Hard News by Russell Brown

71

The Golden Mile

A discussion of Auckland councillor Cameron Brewer's views on the retail character of Queen Street has sprung up, somewhat incongruously, at the bottom of a thread about technology and national security. And even though Brewer's comments are as much a function of his pressing need to draw attention to himself -- it's a bad week for Cameron when he's not in the Herald -- I think it's a discussion that deserves its own place.

To catch up: the connection with the earlier discussion is an ethnic one. Most of the micro-shops on New Zealand's main street are Chinese-run and you really can't talk about "shoebox retail" without being taken to imply there's something wrong with that -- especially when unnamed "retail experts" are quoted fretting that "some stores were being operated for immigration purposes."

DeepRed expressed the view that:

If Cr Brewer had his way, Queen St would probably look like just another cut-and-paste shopping mall minus the roofing.

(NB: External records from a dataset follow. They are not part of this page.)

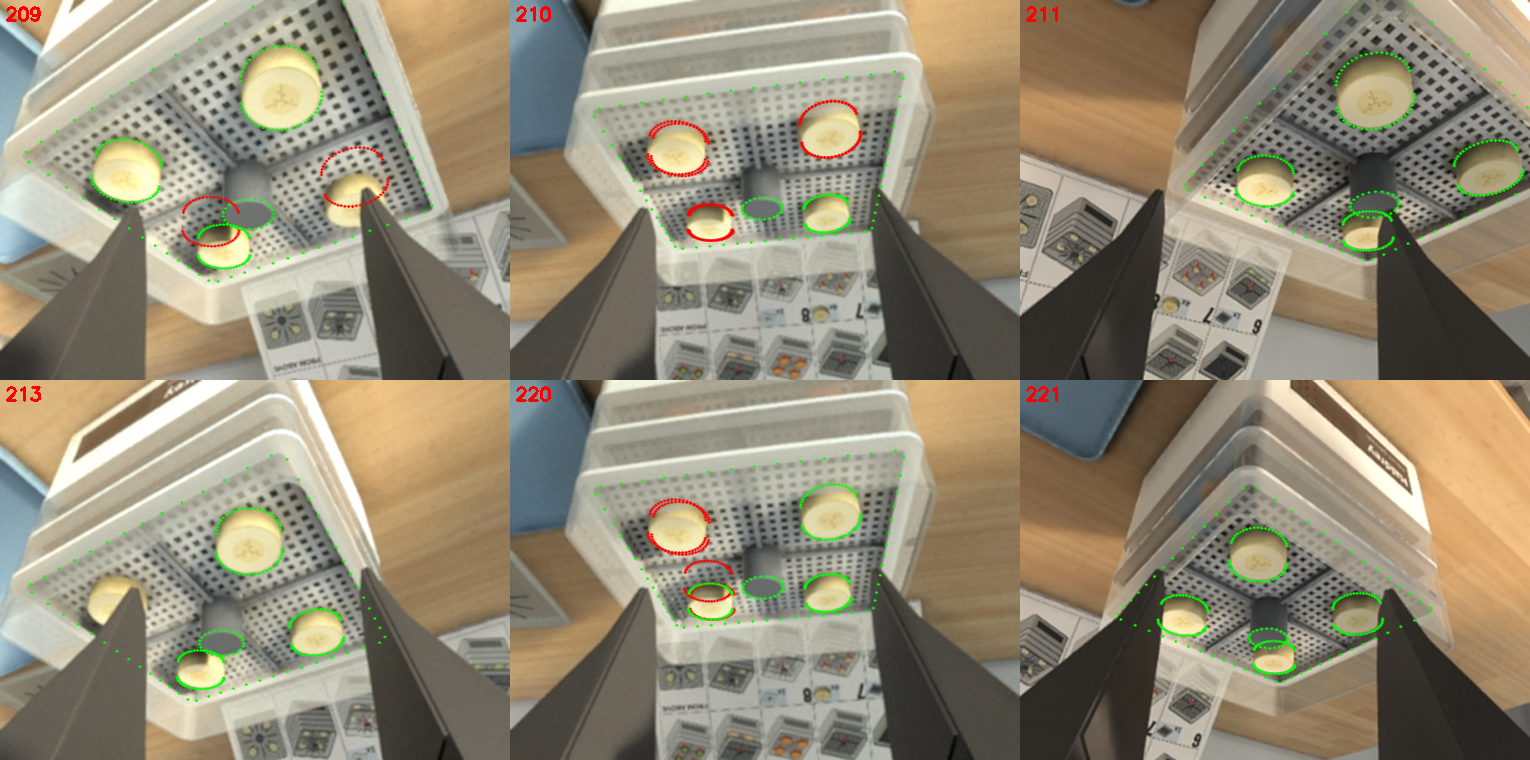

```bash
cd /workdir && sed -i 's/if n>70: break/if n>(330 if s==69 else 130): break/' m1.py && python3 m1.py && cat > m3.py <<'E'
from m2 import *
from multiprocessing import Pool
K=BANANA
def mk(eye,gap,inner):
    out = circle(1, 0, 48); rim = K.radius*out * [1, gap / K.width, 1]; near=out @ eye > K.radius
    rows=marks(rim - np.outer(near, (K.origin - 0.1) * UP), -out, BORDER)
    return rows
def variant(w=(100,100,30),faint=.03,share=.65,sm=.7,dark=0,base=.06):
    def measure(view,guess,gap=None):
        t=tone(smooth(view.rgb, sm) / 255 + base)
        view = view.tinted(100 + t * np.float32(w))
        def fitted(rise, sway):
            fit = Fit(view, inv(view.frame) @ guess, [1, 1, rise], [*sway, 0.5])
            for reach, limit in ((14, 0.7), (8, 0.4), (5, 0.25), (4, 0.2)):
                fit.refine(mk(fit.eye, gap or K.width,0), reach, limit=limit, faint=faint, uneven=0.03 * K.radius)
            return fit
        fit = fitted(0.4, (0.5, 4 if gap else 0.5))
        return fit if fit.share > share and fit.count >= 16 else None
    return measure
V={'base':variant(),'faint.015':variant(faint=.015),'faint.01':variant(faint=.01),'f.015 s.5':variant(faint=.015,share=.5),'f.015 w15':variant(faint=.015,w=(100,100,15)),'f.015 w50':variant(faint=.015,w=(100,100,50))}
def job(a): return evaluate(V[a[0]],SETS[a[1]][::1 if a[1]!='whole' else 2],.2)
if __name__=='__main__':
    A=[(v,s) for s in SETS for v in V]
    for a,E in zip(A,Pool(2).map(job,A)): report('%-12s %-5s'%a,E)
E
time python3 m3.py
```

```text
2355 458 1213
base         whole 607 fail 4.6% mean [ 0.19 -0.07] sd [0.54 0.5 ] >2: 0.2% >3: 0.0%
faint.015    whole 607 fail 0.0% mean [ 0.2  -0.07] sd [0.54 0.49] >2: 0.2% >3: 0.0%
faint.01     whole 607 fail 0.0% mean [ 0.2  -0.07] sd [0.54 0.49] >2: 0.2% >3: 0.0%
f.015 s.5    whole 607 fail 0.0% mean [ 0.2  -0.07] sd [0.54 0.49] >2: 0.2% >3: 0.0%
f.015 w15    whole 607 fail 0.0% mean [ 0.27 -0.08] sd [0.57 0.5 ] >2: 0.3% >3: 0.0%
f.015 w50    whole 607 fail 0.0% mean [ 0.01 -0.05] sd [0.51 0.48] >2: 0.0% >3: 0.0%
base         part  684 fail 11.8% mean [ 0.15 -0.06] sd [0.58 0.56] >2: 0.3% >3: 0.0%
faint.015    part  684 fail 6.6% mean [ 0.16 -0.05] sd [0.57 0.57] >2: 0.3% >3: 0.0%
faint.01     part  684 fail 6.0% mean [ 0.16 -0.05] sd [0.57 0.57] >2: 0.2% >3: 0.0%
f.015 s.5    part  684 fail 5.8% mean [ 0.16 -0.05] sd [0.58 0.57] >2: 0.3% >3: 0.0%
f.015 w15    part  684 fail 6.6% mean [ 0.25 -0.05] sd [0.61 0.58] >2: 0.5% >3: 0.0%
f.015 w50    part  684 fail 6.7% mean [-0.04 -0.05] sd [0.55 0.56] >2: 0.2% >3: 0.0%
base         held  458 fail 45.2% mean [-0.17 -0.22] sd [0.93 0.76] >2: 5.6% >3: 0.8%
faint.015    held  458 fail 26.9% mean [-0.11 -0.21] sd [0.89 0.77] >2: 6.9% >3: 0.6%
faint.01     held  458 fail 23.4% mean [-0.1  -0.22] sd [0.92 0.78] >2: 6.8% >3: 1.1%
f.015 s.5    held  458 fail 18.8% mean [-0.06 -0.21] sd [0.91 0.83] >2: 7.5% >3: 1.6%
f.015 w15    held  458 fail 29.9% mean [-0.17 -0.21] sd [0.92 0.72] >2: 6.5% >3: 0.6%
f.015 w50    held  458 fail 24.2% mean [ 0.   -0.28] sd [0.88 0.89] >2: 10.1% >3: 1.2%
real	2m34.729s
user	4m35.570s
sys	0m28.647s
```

I’d have Cuba Street over that any day.

But Matthew Poole disagreed:

No, I think his vision is more like the premier shopping streets in Australian state capitals and major European shopping cities: lots of medium-to-large shops (instead of lots and lots of little shops) that sell high-value goods.

The discussion has become about some imagined racist vision that wants no small Asian retailers, which wasn’t, as far as I could tell, Brewer’s real issue. His issue is that the street has lost its position as the premier shopping street and is, instead, becoming more like the shopping strips in the likes of Otahuhu. We already have a bunch of strips like Otahuhu, all over the city, but we only have one Queen Street.

"So," responded Steve Barnes:

... we have some migrants coming over here and setting up shops, eking a living and offering the consumer unlimited variety. What would we rather have, “People coming over here and going on the dole” and an EazyBuy or a Costco every 100 mtrs along Queen Street? Like I’ve said before, I fear the corporate white guy more than the “Yellow Peril”.

"At least there are people back in the street," noted Simon Grigg:

A decade back you could roll a runaway steam engine down the footpath from top to bottom on a weekday afternoon without causing human harm.  Now it bustles along quite well. 

I tend to agree. It's a market, and if the market tends -- for various reasons -- towards micro-shops, then that's what we're going to have. The $50 million upgrade of Queen Street has not been in vain -- it was looking genuinely shabby before -- and it is what it is. I'm not sure that attempting to wrench back the upscale chain retail from Newmarket is either viable or desirable. No offence, but in a lot of ways, Newmarket sucks.

Much of the CBD action, it must be said, has been in the Britomart precinct, with its bars and restaurants and pop-up fashion retail. But that's okay -- it's a good thing that the life of the city is creeping back towards the waterfront.

Queen Street has never followed the planners' edicts. It was never meant to be the main street -- it's just that more merchants and residents chose to set up on the edge of an open sewer called the Ligar Canal than to follow the city's original, elegant east-west plan, with its spectacular concentric circles.

Update: here's a .jpg of the same map from Auckland Council Libraries' Heritage images:

Big version here.

(Acknowledgement: Sir George Grey Special Collections, Auckland Libraries, NZ Map 4611. And thanks to Petra Jane for spotting it!)

And I do feel bound to note that the last time I set foot in a big, fancy Queen Street store -- Smith & Caughey, to browse the cookware in its sale -- I felt very uncomfortable about being shadowed around as if I were a shoplifter. Say what you like about the shoebox shops -- they're glad to have you in the door.